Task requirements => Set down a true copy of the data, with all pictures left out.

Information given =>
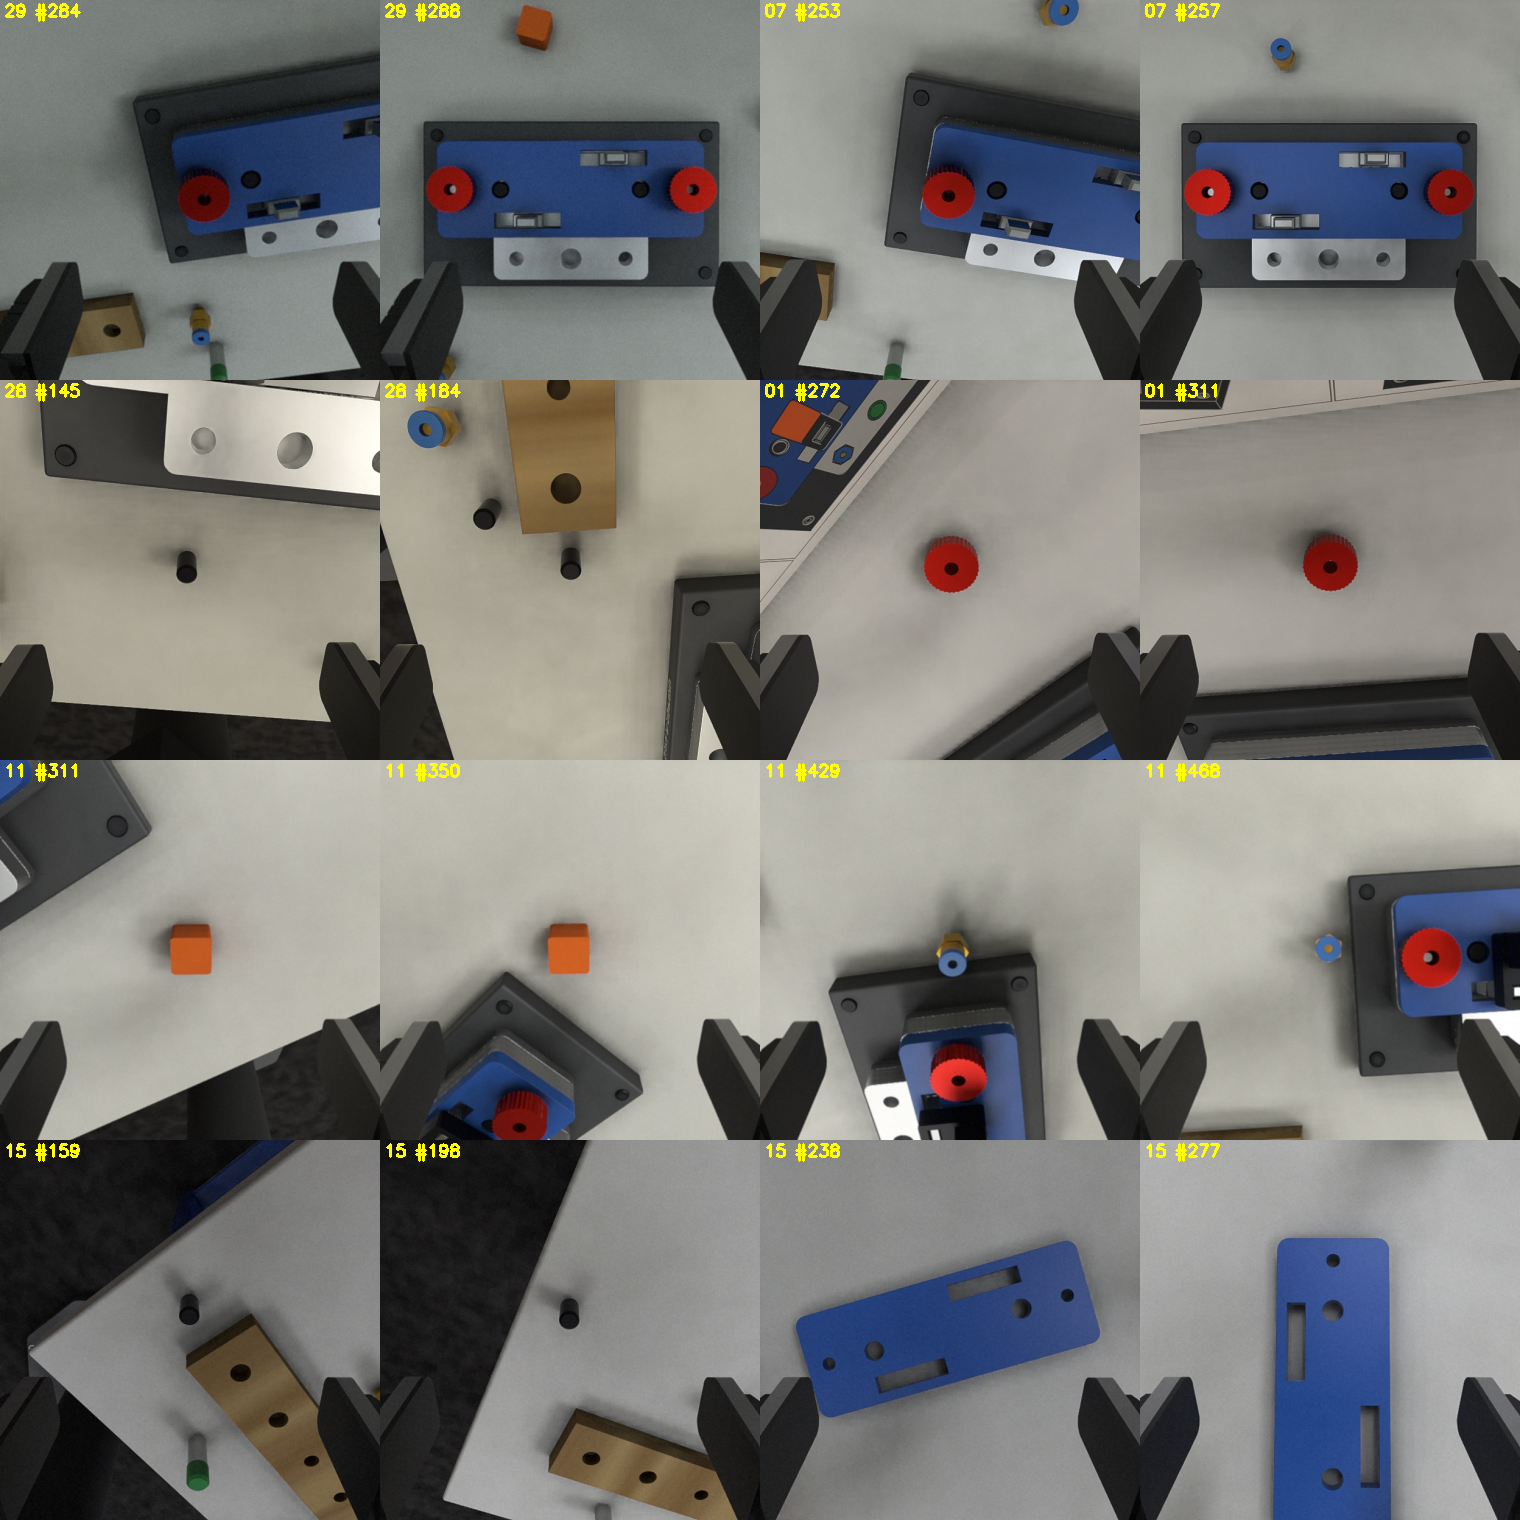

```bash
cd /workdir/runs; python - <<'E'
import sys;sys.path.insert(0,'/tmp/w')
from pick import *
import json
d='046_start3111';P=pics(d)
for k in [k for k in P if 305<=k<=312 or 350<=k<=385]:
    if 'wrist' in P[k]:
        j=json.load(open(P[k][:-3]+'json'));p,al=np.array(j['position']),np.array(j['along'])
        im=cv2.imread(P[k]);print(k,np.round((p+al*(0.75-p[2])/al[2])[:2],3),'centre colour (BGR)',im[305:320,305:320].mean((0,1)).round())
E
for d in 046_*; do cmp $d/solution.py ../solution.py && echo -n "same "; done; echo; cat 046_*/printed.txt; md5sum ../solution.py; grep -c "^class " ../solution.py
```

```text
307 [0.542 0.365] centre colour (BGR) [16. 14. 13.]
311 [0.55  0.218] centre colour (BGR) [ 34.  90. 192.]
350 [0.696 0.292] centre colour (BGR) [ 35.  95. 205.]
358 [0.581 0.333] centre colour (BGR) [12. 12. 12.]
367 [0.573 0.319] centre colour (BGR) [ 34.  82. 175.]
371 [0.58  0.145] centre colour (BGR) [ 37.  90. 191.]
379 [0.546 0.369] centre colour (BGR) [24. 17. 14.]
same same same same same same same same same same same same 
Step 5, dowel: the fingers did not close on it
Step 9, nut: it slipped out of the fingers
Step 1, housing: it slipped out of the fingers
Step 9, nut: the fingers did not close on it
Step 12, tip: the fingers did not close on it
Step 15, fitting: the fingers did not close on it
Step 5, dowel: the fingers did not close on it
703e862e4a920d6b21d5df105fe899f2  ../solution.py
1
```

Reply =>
```bash
cd /workdir/runs; python - <<'E'
import sys;sys.path.insert(0,'/tmp/w')
from pick import *
import json
d='046_start3111';P=pics(d)
for k in [k for k in P if 305<=k<=312 or 350<=k<=385]:
    if 'wrist' in P[k]:
        j=json.load(open(P[k][:-3]+'json'));p,al=np.array(j['position']),np.array(j['along'])
        im=cv2.imread(P[k]);print(k,np.round((p+al*(0.75-p[2])/al[2])[:2],3),'centre colour (BGR)',im[305:320,305:320].mean((0,1)).round())
E
for d in 046_*; do cmp $d/solution.py ../solution.py && echo -n "same "; done; echo; cat 046_*/printed.txt; md5sum ../solution.py; grep -c "^class " ../solution.py
```

```text
307 [0.542 0.365] centre colour (BGR) [16. 14. 13.]
311 [0.55  0.218] centre colour (BGR) [ 34.  90. 192.]
350 [0.696 0.292] centre colour (BGR) [ 35.  95. 205.]
358 [0.581 0.333] centre colour (BGR) [12. 12. 12.]
367 [0.573 0.319] centre colour (BGR) [ 34.  82. 175.]
371 [0.58  0.145] centre colour (BGR) [ 37.  90. 191.]
379 [0.546 0.369] centre colour (BGR) [24. 17. 14.]
same same same same same same same same same same same same 
Step 5, dowel: the fingers did not close on it
Step 9, nut: it slipped out of the fingers
Step 1, housing: it slipped out of the fingers
Step 9, nut: the fingers did not close on it
Step 12, tip: the fingers did not close on it
Step 15, fitting: the fingers did not close on it
Step 5, dowel: the fingers did not close on it
703e862e4a920d6b21d5df105fe899f2  ../solution.py
1
```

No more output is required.